I asked a random student for the first answer. But then I realised I was genuinely interested in what everyone had done. Thumbs up / thumbs in the middle / thumbs down generated mostly thumbs in the middle - in other words, it was OK, but it wasn’t the easiest of tasks. This surprised me because it seemed fairly accessible to me.


So out came the mini-whiteboards and I asked them what they came up with for the second sentence. This is where the fun started, because I noticed that sometimes, the sound of what had been heard would override any sense of what had been heard. The students got the CONSONANTS largely right, but sometimes struggled to discern the VOWELS. 


Teaching point: more work on minimal pairs might be very useful here. By that I mean pairs of words or phrases that sound very similar but have only minimal differences. In French, for example - j’ai douze ans / j’ai dix ans / j’ai deux ans, or copain / campagne. In German I have noticed a bit of confusion between ‘am’ and ‘um’.


By contrast, there were also some occasions where a student would not listen very carefully because they thought they had it. They wrote something grammatically OK, but it might not have had anything to do with what had been said. 


Teaching point: we are going to need to develop teaching strategies to ensure that this doesn’t happen when the students get to the actual dictation. I wonder about getting the student to write the first letter of each word they hear on the first listen, to give them a frame that they can fill in on subsequent listens. 


I also noticed students overlooking the little endings of words which contribute to grammatical accuracy in German (eg the ‘es’ on ‘letztes Jahr’) but often to actual meaning in French (j’ai préféré versus je préfère). We played the sentences two, three, four times and they did get them eventually.


Teaching point: training students to NOTICE these is a bit step away from listening for gist. We are going to have to train the students to change tack pretty dramatically when they get onto the dictation part of the listening test, and see it almost as a totally different type of test.


Then this is where it gets interesting. One of my students said that they didn’t like gap-fill, and found it difficult. I said I thought it was a good way to build up towards full dictation. As the mini-whiteboards were already out, I asked the students to vote. Of 15 in the class, we had two ‘don’t knows’, one in favour of gap fill, and all the rest - 12 - said that they would much rather jump straight into a full dictation task. I was fascinated by this - this is a very mixed ability group and there didn’t seem to be any correlation between proficiency and preference. They told me that gap fill forced them to listen for specific words and almost block out the ones that were already in the text, and they preferred dictation where they could concentrate on the full text. When I suggested that gap fill was a stepping stone towards full dictation, they suggested that a gap fill where I gave them the first letter of each word might be a better approach.


Teaching point: I have seen plenty of gap-fill listening tasks in the text books for the new GCSE, but I haven’t seen any first-letter dictations. We need to take on board the wisdom of my fabulous year 10 group and consider whether gap-fill dictations are preparing students for a different type of task and might actually be counter-productive. I will be making first-letter-dictations from now on. 

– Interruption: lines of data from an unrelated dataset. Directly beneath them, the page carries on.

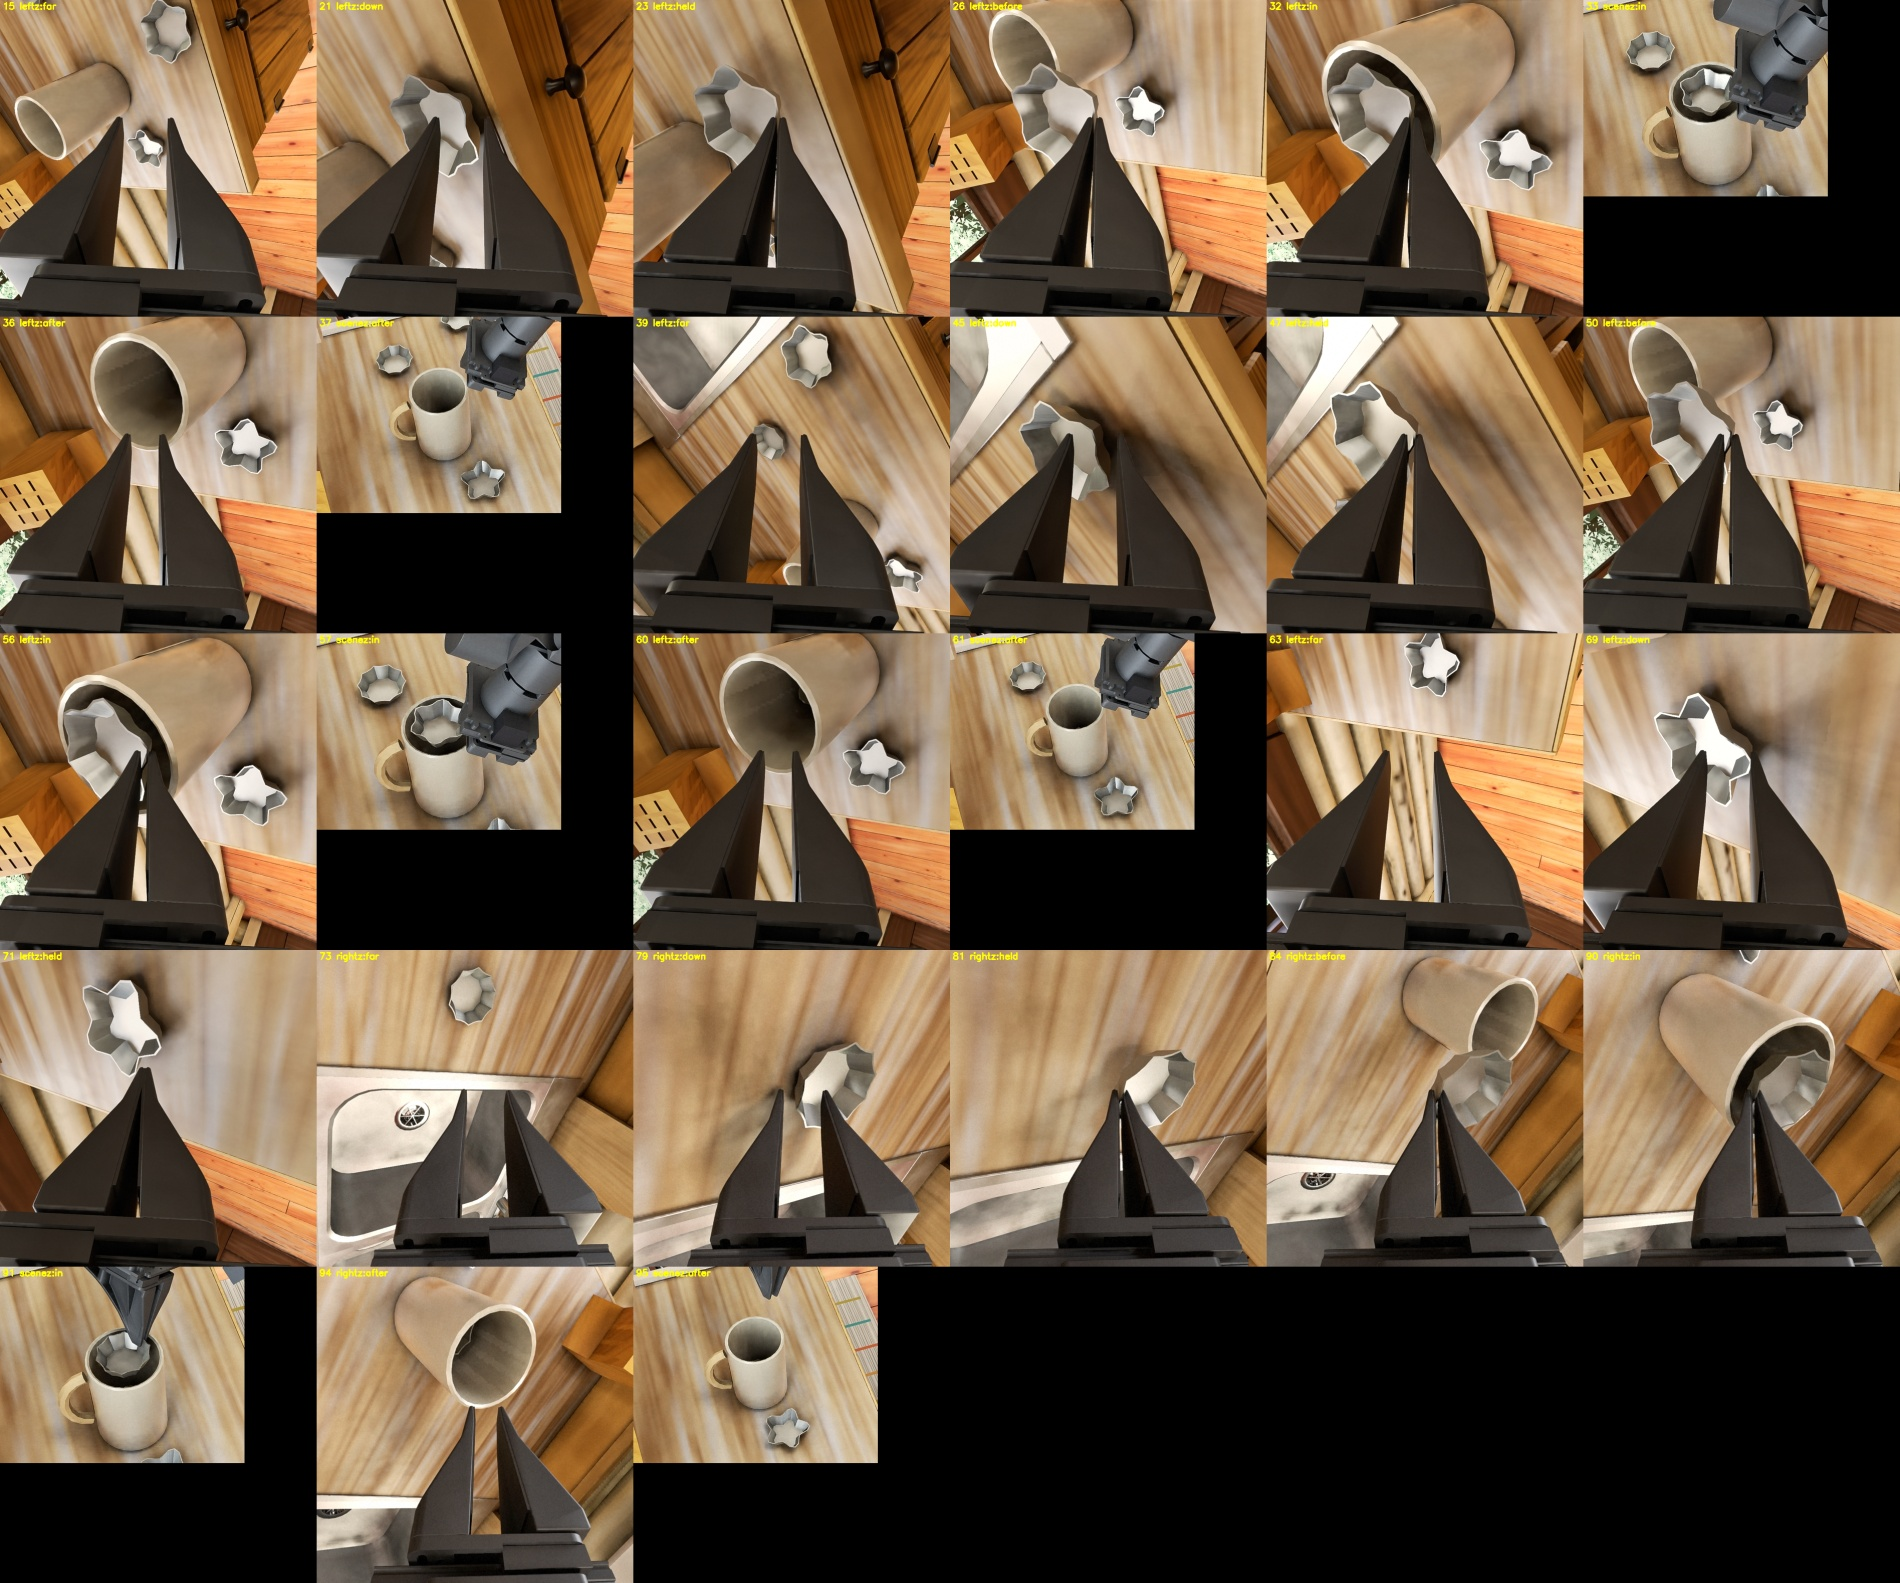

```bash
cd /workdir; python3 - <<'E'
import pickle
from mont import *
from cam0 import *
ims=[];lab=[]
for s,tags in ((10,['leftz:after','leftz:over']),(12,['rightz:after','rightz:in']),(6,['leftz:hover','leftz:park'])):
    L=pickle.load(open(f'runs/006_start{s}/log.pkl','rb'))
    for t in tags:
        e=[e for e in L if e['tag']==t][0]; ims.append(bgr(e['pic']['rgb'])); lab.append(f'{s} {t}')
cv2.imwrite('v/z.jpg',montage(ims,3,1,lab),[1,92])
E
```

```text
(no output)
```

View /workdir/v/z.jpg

Anyway, where does this leave us? I want to draw a few conclusions:

  1. Asking EVERYONE to show you an answer really does lead to much more effective pedagogy!

  2. Students really do rely on consonants not vowels to build meaning (I found this in my doctoral research too), so you need to work lots of strategies to address this.

  3. Grammatical morphemes (the little bits of words that add meaning) get overlooked in the general hunt for meaning - weigh up if they’re important in this context.

  4. Go straight for full-on dictation, differentiated with first-letters of each word for those who might benefit. Gap-fill dictation seems to be tapping into different skills, so it might not be the best use of lesson time.

  5. Again (this is a bit of a golden thread of this blog!) ASK your students about their experience of listening. I mean, I’ve got a darn PhD in second language listening and they still surprised me!